Let’s move forward sensitively Amelia. You seem to have upset everyone. If your aim is to represent our right as women to choose, don’t make this about you. Use your platform responsibly. Change your hashtag.

I’m not sorry either.

#letstalkaboutchoices #havecourage #staystrongladies

[Image: courtesy of http://www.bricplusnews.com ]


13 thoughts on “#ShoutYourAbortion”

    1. So true. A tough week for you guys between this and the Oregon Shooting, huh. All could be solvable to an extent through progressive thinking. I wish it could change. But we live in a rotten world where power paradigms never do. What a depressing thought! Thanks for your thoughts.


  1. In social media so much depends on your timeline. The hashtagged stories I’ve seen haven’t been crass, just open. The pendulum swings strangely when our interactions are semi-anonymous. I saw the #shoutyourabortion as a far swing from the shame women are made to feel walking past gauntlets of photos and epithets prior to entering clinics.

    Still, I appreciate what you’re saying.
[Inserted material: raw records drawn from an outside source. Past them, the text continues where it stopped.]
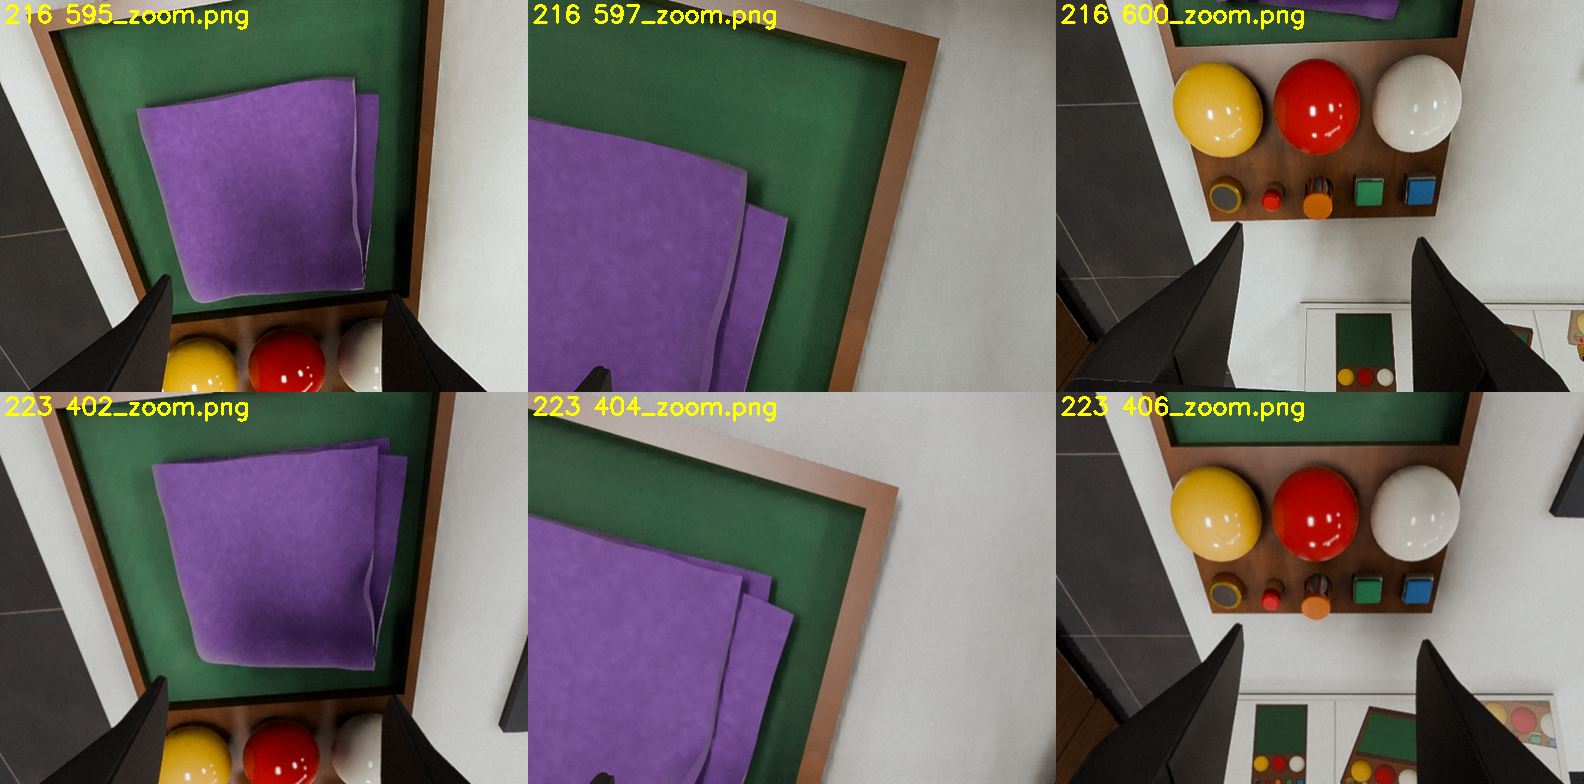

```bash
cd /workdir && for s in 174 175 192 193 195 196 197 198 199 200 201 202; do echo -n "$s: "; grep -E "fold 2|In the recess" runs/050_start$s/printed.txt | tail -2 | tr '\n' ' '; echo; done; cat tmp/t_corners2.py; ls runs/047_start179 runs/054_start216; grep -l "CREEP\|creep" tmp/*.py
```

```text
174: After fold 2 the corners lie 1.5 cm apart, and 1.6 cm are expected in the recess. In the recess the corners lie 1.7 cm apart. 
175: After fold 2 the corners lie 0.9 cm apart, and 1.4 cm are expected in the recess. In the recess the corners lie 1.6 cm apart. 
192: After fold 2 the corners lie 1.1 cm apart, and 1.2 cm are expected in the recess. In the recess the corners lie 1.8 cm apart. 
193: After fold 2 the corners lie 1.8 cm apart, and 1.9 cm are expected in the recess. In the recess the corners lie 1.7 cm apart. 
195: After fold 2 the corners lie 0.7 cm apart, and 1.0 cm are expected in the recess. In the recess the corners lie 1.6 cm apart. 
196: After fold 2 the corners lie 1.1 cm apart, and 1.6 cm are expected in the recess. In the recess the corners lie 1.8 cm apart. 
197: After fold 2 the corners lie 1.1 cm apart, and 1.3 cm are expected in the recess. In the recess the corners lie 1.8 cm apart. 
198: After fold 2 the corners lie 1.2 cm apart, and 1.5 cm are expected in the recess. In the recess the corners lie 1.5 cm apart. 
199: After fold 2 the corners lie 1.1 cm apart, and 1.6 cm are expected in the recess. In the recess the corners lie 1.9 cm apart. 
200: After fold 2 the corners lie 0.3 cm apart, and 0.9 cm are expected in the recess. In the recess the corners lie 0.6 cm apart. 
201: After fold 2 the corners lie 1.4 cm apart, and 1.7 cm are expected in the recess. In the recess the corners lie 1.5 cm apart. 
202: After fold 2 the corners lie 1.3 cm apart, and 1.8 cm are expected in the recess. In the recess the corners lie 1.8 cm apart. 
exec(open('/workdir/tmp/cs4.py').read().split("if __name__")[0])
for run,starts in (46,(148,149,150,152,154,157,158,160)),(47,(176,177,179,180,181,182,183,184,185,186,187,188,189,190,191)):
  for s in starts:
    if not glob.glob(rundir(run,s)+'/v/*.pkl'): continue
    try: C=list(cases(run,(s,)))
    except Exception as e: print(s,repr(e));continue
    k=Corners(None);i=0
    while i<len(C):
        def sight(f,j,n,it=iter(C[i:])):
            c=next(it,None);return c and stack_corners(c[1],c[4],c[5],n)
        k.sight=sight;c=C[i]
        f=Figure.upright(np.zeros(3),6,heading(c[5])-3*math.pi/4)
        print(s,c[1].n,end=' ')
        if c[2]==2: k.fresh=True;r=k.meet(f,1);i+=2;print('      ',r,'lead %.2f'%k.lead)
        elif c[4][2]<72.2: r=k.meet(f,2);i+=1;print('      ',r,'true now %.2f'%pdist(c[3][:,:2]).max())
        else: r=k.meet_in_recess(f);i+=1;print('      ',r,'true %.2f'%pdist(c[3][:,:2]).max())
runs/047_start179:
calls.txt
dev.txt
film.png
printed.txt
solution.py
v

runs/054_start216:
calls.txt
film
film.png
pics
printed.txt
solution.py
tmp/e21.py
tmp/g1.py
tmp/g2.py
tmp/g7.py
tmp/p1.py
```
And my personal slant is to be private about most things. Glad you shared this on the Moonshine!

    Liked by 1 person

    1. That’s true, although this one got me so much that I was careful to go right back and look at where it all started and what the two “founders'” actually said & continue to say themselves on the matter.
      On balance, I still feel that their tack has been naive & misguided and that they have probably done more harm than good to the cause (saving PP and others like it) by also alienating many pro-choicers who have waded in with the rest to criticise their approach, thus creating more fuel for the budget cutters. I’m sure their intentions were good, but…
      Of course as a citizen of the world, I can only view and comment by comparing the U.S. Policy to where we are at in the U.K with such things. It always strikes me how “black and white” US politics is on certain topics. This one has many shades of grey and my preference would be for an outcome based on progressive and sensitive non-linear thinking. A human approach if you will. But that’s just me! Thanks so much for reading & sharing your thoughts.


  2. It’s really quite simple: Everyone should be free to make tough decisions that affect their lives. But it’s not the best way to start dialogue when it’s presented in such a confrontational way and when it comes to arguably a really private thing for most. So, yeah, in this case, I hear what you’re saying.


  3. Frankly, I’m completely disgusted that she did it and decided to be loud and proud. Killing babies, and they have proved that those babies do feel what had been done to them, in my opinion only, should be something private. Her need to feel validated backfired big-time, but of course it would. It should be a well thought out decision, and only a last resort. I’ve seen people have 2nd trimester abortions like they were just eating a candy bar. I still believe that it should only be a woman’s choice, but there is a level of complete ignorance out there that l just can’t stand. Thank you for your very well written piece on this issue. I could never have smashed it any other way!